- Promotional poster for Le Grand Chef 2: Kimchi Battle
- Hangul: 식객 2: 김치 전쟁
- Hanja: 食客 2: 김치 戰爭
- RR: Sikgaek 2: gimchi jeonjaeng
- MR: Sikkaek 2: kimch'i chŏnjaeng
- Directed by: Baek Dong-hoon
- Screenplay by: Shin Dong-ik Hwang Seong-gu
- Based on: Sikgaek by Huh Young-man
- Produced by: Lee Seong-hun Choi Chang-won Choi Jun-yeong
- Starring: Kim Jung-eun Jin Goo
- Cinematography: Jo Yong-gyu
- Edited by: Park Gok-ji
- Production company: IROOM Pictures
- Distributed by: Lotte Entertainment M-Line Distribution (international)
- Release date: 28 January 2010;
- Running time: 119 minutes
- Country: South Korea
- Language: Korean
- Box office: US$2.9 million

= Le Grand Chef 2: Kimchi Battle =

Le Grand Chef 2: Kimchi Battle (also known as Le Grand Chef 2: Kimchi Wars) is a 2010 South Korean film starring Kim Jung-eun and Jin Goo. It was released on January 28, 2010.

Loosely based on characters that appeared in Huh Young-man's celebrated manhwa (comic) series Sikgaek, it is a spin-off of 2007 adaptation Le Grand Chef, but with an original story.

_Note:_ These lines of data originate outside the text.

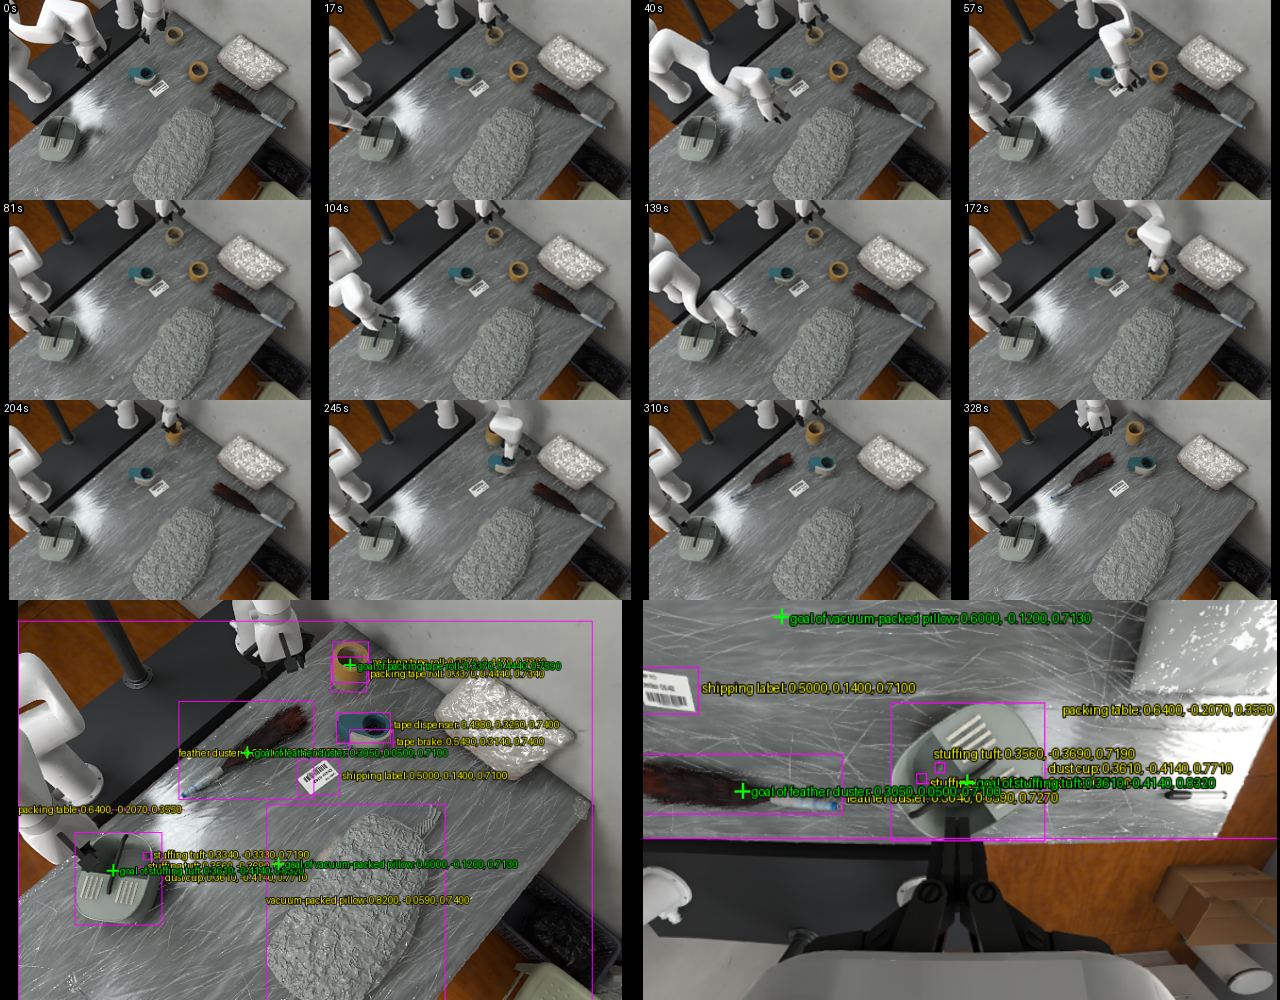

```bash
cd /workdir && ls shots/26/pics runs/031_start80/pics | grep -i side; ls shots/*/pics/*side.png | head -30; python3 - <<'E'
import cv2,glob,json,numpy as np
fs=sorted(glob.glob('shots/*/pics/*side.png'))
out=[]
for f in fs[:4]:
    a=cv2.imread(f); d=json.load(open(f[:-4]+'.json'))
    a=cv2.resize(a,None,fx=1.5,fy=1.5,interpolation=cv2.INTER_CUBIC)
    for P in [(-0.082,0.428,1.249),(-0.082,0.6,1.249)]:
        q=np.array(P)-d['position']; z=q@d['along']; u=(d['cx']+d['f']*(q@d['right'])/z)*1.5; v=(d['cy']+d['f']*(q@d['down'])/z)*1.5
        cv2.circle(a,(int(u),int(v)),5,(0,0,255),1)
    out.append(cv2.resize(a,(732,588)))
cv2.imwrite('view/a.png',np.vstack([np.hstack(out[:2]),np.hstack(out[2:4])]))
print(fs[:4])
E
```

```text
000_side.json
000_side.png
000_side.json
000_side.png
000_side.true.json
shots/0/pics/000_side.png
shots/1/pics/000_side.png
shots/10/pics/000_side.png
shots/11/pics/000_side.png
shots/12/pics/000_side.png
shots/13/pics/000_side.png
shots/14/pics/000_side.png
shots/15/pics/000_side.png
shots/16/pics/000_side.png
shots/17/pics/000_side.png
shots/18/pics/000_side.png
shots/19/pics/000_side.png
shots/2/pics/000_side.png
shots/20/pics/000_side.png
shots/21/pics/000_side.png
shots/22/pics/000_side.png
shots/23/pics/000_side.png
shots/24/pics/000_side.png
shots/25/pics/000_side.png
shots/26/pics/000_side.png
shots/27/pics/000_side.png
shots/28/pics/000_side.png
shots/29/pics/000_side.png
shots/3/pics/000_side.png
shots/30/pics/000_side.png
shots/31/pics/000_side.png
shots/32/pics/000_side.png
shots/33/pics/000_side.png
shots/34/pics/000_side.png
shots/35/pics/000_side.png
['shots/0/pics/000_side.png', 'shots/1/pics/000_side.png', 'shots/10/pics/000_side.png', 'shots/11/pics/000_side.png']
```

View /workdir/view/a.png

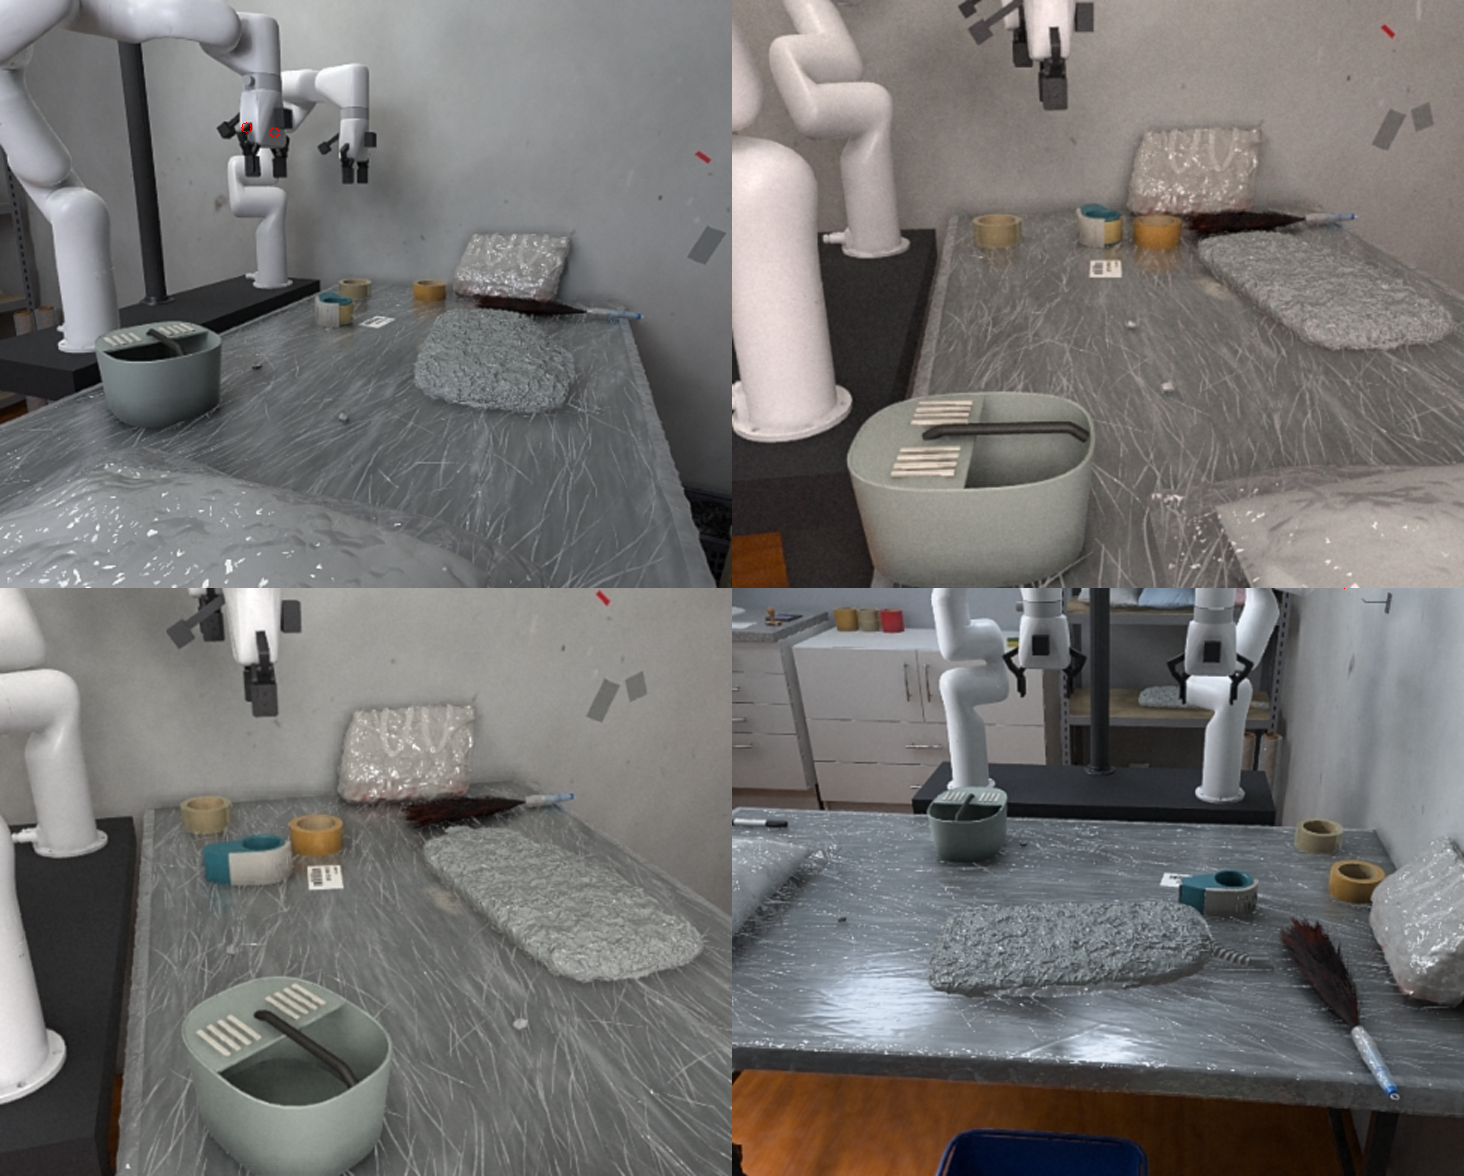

Culinary genius Seong-chan hears the news that world-renowned chef Jang-eun is trying to close down his childhood residence/restaurant, Chunyanggak. To save Chunyanggak, Seong-chan must compete against Jang-eun to make the best kimchi dish. The film showcased many different regional kimchi dishes and modern fusion recipes.

==Plot==
During a state visit to Japan the Korean president gets involved in a heated debate with the Japanese prime minister over the origins of kimchi, with the latter boldly claiming that kimchi was originally from Japan, thus an original Japanese dish. This does not please the Korean president, so he vows to market the dish to the world as the originator. Upon his return to Korea, he announces a national "Kimchi Contest" to reaffirm its position as a Korean product.

Jang-eun (Kim Jung-eun), is a famous fusion chef, who left Korea 10 years ago to train in Japan and hides her broken heart with a cold-hearted mask. She has always resented that her mother was once a gisaeng and for cherishing her Chunyanggak Restaurant more than herself and her own daughter. Thus she has returned to shut down the restaurant which her mother has run for years. On the other hand, her step-brother Seong-chan (Jin Goo), who was taken in by Jang-eun's mother after his deaf-and-mute mother was unable to care for him, is an advocate of tradition and wants to keep the beloved restaurant. He proposes that they compete in the Kimchi Contest for the rights to close or save the restaurant.

==Cast==
- Kim Jung-eun - Jang-eun
- Jin Goo - Seong-chan
- Wang Ji-hye - Jin-soo
- Choi Jong-won - Ja-woon
- Lee Bo-hee - Soo-hyang
- Lee Byung-joon - Jo Dong-hee
- Kim Young-ok - Yeo-sang's mother
- Park Gil-soo - Department chief Kim
- Heo Hyeon-ho - Professor Oh
- Lee Kan-hee - Teacher Kong
- Lee Seung-cheol - Korean president
- Baek Jin-ki - young Yeo-sang
- Lee Jung-joon - chef #3
- Han Kuk-jin - editor
- Kwon Oh-jin - union president
- Lee Jang-won - announcer
- Sung Ji-ru - Yeo-sang (cameo)
- Choo Ja-hyun - Seong-chan's mother (cameo)
- Kim Young-woong - Arnold

==Production==
Approximately 30 percent of the film was shot in Gwangju. Actors Kim Jung-eun and Jin Goo, along with celebrity chef Edward Young-min Kwon, were named special kimchi ambassadors by the city when it hosted the annual Gwangju Kimchi Cultural Festival in October–November 2009. South Jeolla Province occupies 53.6 percent of Korea's entire agricultural land, and Gwangju grows an abundance of the ingredients which are needed to make kimchi, namely: lettuce, radish, garlic, onion and dried red pepper. The world kimchi research center is also scheduled to be established in the region.

Kim Jung-eun and Jin Goo both took 3 months of cooking lessons from food director Kim Soo-jin prior to production.

==Reception==
The film ranked second and grossed in its first week of release, and grossed a total of domestically after eight weeks of screening.

==International release==
After opening in Korea on January 28, 2010, the film also screened on February 20 at AMC Theatres in 20 major U.S. cities including New York, Atlanta, Chicago and Los Angeles. This is the first time that a Korean film screened simultaneously in South Korea and the United States.